One of the many companies in Boston taking a shot at developing a new class of therapies has gotten a second vote of confidence from investors. Cambridge, MA-based Anchor Therapeutics has secured a $10 million Series B round of financing from its current investors, TVM Capital, HealthCare Ventures, and the Novartis Option Fund.
Anchor, formerly known as Ascent Therapeutics, said back in November 2008 that it raised $19 million in its first round of venture financing. CEO Rick Jones told Xconomy last September that his company had about a year’s worth of cash left in the bank, so he has apparently accomplished enough to replenish the company coffers for a while longer.
What’s interesting about Anchor is that it’s pursuing a new class of peptide drugs that it has branded “pepducins.” These are basically short fragments of proteins that are linked to a lipid molecule in such a way that they will bind in a tight “anchor” with some of the most important drug targets on the surface of cells—G-protein coupled receptors. These GPCRs are already the target of many lucrative small-molecule drugs, but they are extremely hard targets because of their 3-D spaghetti-like shape, and their propensity to weave in and out of the cell membrane. If Anchor can prove it can truly “anchor” these pepducin drugs against a valuable GPCR target, and that its technology can be applied to many such targets, it could be in position to tap into a market for GPCR-based drugs that’s already worth an estimated $40 billion a year.

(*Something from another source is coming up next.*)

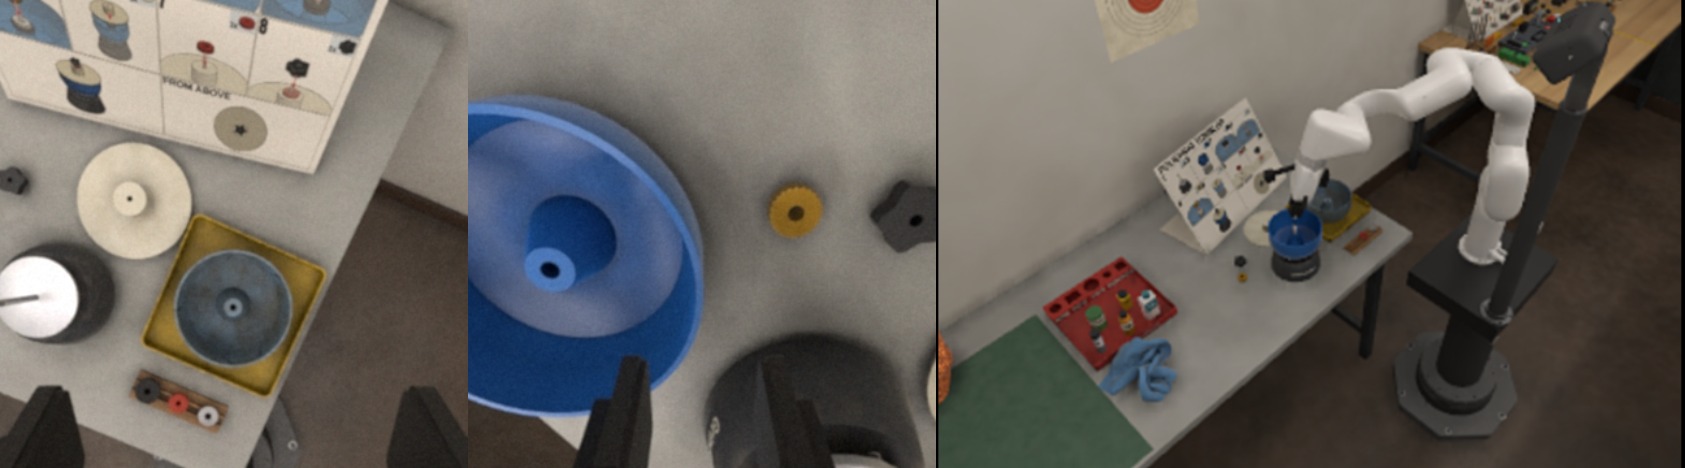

All of Anchor’s work so far has occurred at the lab bench, and in preclinical studies, so it’s impossible to say whether this will work in human beings. Anchor, in a short statement being released today, didn’t identify a lead drug candidate or provide a timeline for when it might enter its first clinical trial. The company did note that it is still looking for more investors to fill out the B round financing.
Last September, Jones said Anchor’s lead compound was a potential rival to Genzyme’s plerixafor (Mozobil) for certain blood cancers. The company has also identified pepducin drugs with potential for inflammatory and metabolic diseases, which it plans to take through preclinical studies over the next 12 to 18 months, Jones said in an e-mail. At that point, Anchor will decide which programs to take into clinical trials through a mix of resources from the company and its partners, Jones said.
“Our team at Anchor has made tremendous progress advancing pepducin technology and establishing pre-clinical proof-of-concept in multiple targets and disease areas,” Anchor’s Jones said in a statement. “We continue to be excited about the prospects for this technology to lead to a new class of drugs that target GPCRs. Our investors’ renewed financial commitment is a strong statement of support for this groundbreaking opportunity.”